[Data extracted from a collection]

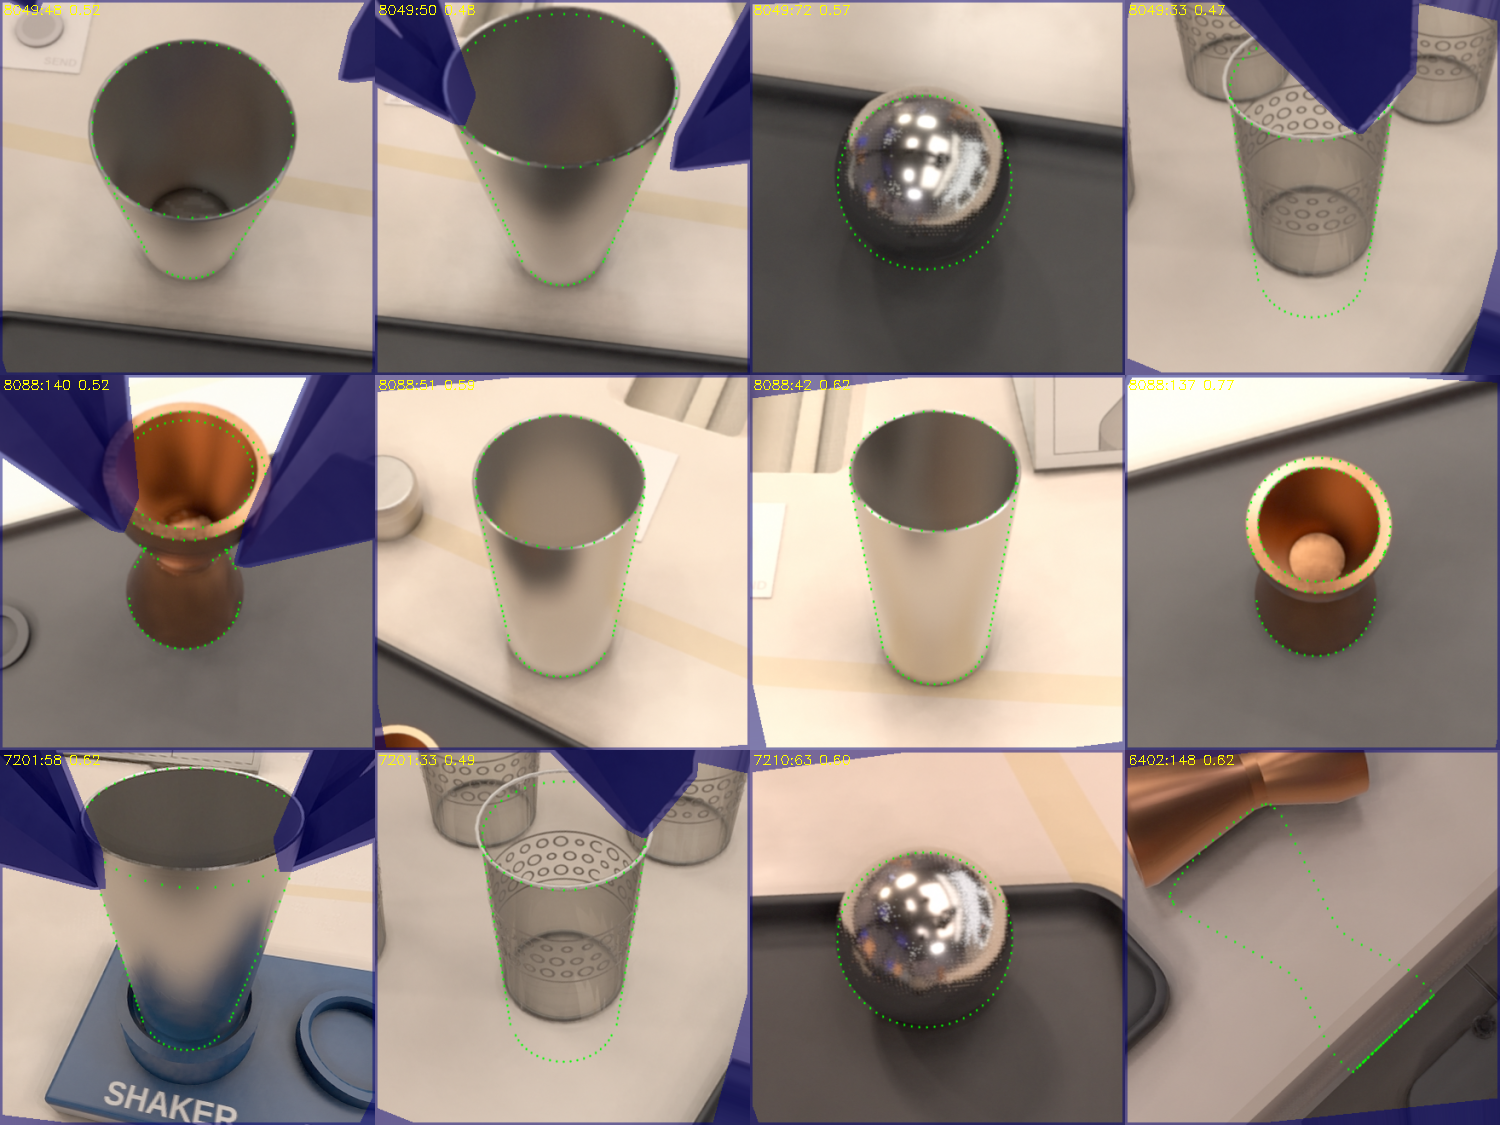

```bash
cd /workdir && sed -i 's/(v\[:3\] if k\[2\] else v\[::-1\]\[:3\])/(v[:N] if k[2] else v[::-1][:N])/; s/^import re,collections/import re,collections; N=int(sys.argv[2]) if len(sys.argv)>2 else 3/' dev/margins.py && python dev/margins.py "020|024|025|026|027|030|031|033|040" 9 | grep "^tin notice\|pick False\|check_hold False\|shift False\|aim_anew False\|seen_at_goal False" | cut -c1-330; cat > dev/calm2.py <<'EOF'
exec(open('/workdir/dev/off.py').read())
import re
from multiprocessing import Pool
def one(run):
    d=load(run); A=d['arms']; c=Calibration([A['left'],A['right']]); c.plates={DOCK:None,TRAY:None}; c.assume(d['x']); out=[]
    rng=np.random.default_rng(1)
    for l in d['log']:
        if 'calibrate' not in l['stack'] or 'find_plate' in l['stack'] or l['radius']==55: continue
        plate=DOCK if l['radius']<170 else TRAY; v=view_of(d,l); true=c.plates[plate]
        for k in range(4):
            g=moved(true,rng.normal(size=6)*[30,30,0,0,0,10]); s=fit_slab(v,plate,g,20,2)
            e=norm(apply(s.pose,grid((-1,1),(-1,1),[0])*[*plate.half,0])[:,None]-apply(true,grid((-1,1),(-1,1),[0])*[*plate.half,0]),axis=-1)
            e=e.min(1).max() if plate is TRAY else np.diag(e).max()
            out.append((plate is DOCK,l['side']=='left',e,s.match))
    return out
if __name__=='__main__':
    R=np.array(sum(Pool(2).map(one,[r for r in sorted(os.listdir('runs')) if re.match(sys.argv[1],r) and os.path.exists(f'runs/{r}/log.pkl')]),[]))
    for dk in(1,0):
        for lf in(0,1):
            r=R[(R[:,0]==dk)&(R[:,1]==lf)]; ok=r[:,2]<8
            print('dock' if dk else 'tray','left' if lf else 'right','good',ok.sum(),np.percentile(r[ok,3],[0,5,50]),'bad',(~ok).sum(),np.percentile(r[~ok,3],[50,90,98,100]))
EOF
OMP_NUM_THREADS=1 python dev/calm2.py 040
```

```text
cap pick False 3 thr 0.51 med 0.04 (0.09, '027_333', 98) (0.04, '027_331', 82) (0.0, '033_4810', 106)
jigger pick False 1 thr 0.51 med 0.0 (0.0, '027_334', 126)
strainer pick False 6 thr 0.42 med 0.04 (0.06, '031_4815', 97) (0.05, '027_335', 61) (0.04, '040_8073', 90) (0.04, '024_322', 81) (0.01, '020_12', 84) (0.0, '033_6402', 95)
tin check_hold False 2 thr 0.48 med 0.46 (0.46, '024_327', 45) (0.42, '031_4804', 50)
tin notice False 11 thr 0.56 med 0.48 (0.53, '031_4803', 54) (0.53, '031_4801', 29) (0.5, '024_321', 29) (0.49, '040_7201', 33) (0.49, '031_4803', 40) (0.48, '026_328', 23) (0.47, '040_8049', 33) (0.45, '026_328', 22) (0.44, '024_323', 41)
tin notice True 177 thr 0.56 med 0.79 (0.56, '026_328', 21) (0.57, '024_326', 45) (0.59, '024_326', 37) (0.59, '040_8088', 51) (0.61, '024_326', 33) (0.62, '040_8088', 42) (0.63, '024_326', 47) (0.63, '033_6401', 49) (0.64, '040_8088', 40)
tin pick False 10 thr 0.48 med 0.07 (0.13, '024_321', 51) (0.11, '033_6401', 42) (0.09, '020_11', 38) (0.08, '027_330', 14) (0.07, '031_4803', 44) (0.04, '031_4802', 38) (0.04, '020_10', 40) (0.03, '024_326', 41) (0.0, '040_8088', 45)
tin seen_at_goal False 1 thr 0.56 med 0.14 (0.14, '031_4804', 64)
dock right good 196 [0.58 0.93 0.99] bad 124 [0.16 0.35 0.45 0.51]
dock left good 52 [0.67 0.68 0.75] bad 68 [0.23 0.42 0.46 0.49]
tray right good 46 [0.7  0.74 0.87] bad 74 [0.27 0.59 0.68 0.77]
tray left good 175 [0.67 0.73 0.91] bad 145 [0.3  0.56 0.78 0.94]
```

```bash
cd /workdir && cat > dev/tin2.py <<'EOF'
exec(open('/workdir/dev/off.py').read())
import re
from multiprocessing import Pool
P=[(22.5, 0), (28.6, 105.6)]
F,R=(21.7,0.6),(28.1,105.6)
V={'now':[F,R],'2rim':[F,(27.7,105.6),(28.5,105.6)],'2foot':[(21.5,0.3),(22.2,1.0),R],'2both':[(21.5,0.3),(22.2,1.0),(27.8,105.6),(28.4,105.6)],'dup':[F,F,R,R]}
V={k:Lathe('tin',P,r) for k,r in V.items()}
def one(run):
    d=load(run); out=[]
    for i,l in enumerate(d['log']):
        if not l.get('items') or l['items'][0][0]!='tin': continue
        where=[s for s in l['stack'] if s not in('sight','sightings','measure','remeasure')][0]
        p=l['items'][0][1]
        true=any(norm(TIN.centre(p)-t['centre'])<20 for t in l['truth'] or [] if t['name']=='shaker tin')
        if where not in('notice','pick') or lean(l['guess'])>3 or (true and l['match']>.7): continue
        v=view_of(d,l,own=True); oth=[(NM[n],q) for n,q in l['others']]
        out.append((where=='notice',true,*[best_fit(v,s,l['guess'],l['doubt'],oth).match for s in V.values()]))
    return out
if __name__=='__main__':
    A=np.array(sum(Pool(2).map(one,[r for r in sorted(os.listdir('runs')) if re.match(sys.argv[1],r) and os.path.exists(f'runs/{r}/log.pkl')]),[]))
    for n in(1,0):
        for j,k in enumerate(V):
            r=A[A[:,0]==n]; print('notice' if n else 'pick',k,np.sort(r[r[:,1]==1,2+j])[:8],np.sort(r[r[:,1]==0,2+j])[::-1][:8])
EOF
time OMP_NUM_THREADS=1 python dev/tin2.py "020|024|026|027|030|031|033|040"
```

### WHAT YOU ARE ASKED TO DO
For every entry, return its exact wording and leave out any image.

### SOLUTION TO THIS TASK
```bash
cd /workdir && sed -i 's/(v\[:3\] if k\[2\] else v\[::-1\]\[:3\])/(v[:N] if k[2] else v[::-1][:N])/; s/^import re,collections/import re,collections; N=int(sys.argv[2]) if len(sys.argv)>2 else 3/' dev/margins.py && python dev/margins.py "020|024|025|026|027|030|031|033|040" 9 | grep "^tin notice\|pick False\|check_hold False\|shift False\|aim_anew False\|seen_at_goal False" | cut -c1-330; cat > dev/calm2.py <<'EOF'
exec(open('/workdir/dev/off.py').read())
import re
from multiprocessing import Pool
def one(run):
    d=load(run); A=d['arms']; c=Calibration([A['left'],A['right']]); c.plates={DOCK:None,TRAY:None}; c.assume(d['x']); out=[]
    rng=np.random.default_rng(1)
    for l in d['log']:
        if 'calibrate' not in l['stack'] or 'find_plate' in l['stack'] or l['radius']==55: continue
        plate=DOCK if l['radius']<170 else TRAY; v=view_of(d,l); true=c.plates[plate]
        for k in range(4):
            g=moved(true,rng.normal(size=6)*[30,30,0,0,0,10]); s=fit_slab(v,plate,g,20,2)
            e=norm(apply(s.pose,grid((-1,1),(-1,1),[0])*[*plate.half,0])[:,None]-apply(true,grid((-1,1),(-1,1),[0])*[*plate.half,0]),axis=-1)
            e=e.min(1).max() if plate is TRAY else np.diag(e).max()
            out.append((plate is DOCK,l['side']=='left',e,s.match))
    return out
if __name__=='__main__':
    R=np.array(sum(Pool(2).map(one,[r for r in sorted(os.listdir('runs')) if re.match(sys.argv[1],r) and os.path.exists(f'runs/{r}/log.pkl')]),[]))
    for dk in(1,0):
        for lf in(0,1):
            r=R[(R[:,0]==dk)&(R[:,1]==lf)]; ok=r[:,2]<8
            print('dock' if dk else 'tray','left' if lf else 'right','good',ok.sum(),np.percentile(r[ok,3],[0,5,50]),'bad',(~ok).sum(),np.percentile(r[~ok,3],[50,90,98,100]))
EOF
OMP_NUM_THREADS=1 python dev/calm2.py 040
```

```text
cap pick False 3 thr 0.51 med 0.04 (0.09, '027_333', 98) (0.04, '027_331', 82) (0.0, '033_4810', 106)
jigger pick False 1 thr 0.51 med 0.0 (0.0, '027_334', 126)
strainer pick False 6 thr 0.42 med 0.04 (0.06, '031_4815', 97) (0.05, '027_335', 61) (0.04, '040_8073', 90) (0.04, '024_322', 81) (0.01, '020_12', 84) (0.0, '033_6402', 95)
tin check_hold False 2 thr 0.48 med 0.46 (0.46, '024_327', 45) (0.42, '031_4804', 50)
tin notice False 11 thr 0.56 med 0.48 (0.53, '031_4803', 54) (0.53, '031_4801', 29) (0.5, '024_321', 29) (0.49, '040_7201', 33) (0.49, '031_4803', 40) (0.48, '026_328', 23) (0.47, '040_8049', 33) (0.45, '026_328', 22) (0.44, '024_323', 41)
tin notice True 177 thr 0.56 med 0.79 (0.56, '026_328', 21) (0.57, '024_326', 45) (0.59, '024_326', 37) (0.59, '040_8088', 51) (0.61, '024_326', 33) (0.62, '040_8088', 42) (0.63, '024_326', 47) (0.63, '033_6401', 49) (0.64, '040_8088', 40)
tin pick False 10 thr 0.48 med 0.07 (0.13, '024_321', 51) (0.11, '033_6401', 42) (0.09, '020_11', 38) (0.08, '027_330', 14) (0.07, '031_4803', 44) (0.04, '031_4802', 38) (0.04, '020_10', 40) (0.03, '024_326', 41) (0.0, '040_8088', 45)
tin seen_at_goal False 1 thr 0.56 med 0.14 (0.14, '031_4804', 64)
dock right good 196 [0.58 0.93 0.99] bad 124 [0.16 0.35 0.45 0.51]
dock left good 52 [0.67 0.68 0.75] bad 68 [0.23 0.42 0.46 0.49]
tray right good 46 [0.7  0.74 0.87] bad 74 [0.27 0.59 0.68 0.77]
tray left good 175 [0.67 0.73 0.91] bad 145 [0.3  0.56 0.78 0.94]
```

```bash
cd /workdir && cat > dev/tin2.py <<'EOF'
exec(open('/workdir/dev/off.py').read())
import re
from multiprocessing import Pool
P=[(22.5, 0), (28.6, 105.6)]
F,R=(21.7,0.6),(28.1,105.6)
V={'now':[F,R],'2rim':[F,(27.7,105.6),(28.5,105.6)],'2foot':[(21.5,0.3),(22.2,1.0),R],'2both':[(21.5,0.3),(22.2,1.0),(27.8,105.6),(28.4,105.6)],'dup':[F,F,R,R]}
V={k:Lathe('tin',P,r) for k,r in V.items()}
def one(run):
    d=load(run); out=[]
    for i,l in enumerate(d['log']):
        if not l.get('items') or l['items'][0][0]!='tin': continue
        where=[s for s in l['stack'] if s not in('sight','sightings','measure','remeasure')][0]
        p=l['items'][0][1]
        true=any(norm(TIN.centre(p)-t['centre'])<20 for t in l['truth'] or [] if t['name']=='shaker tin')
        if where not in('notice','pick') or lean(l['guess'])>3 or (true and l['match']>.7): continue
        v=view_of(d,l,own=True); oth=[(NM[n],q) for n,q in l['others']]
        out.append((where=='notice',true,*[best_fit(v,s,l['guess'],l['doubt'],oth).match for s in V.values()]))
    return out
if __name__=='__main__':
    A=np.array(sum(Pool(2).map(one,[r for r in sorted(os.listdir('runs')) if re.match(sys.argv[1],r) and os.path.exists(f'runs/{r}/log.pkl')]),[]))
    for n in(1,0):
        for j,k in enumerate(V):
            r=A[A[:,0]==n]; print('notice' if n else 'pick',k,np.sort(r[r[:,1]==1,2+j])[:8],np.sort(r[r[:,1]==0,2+j])[::-1][:8])
EOF
time OMP_NUM_THREADS=1 python dev/tin2.py "020|024|026|027|030|031|033|040"
```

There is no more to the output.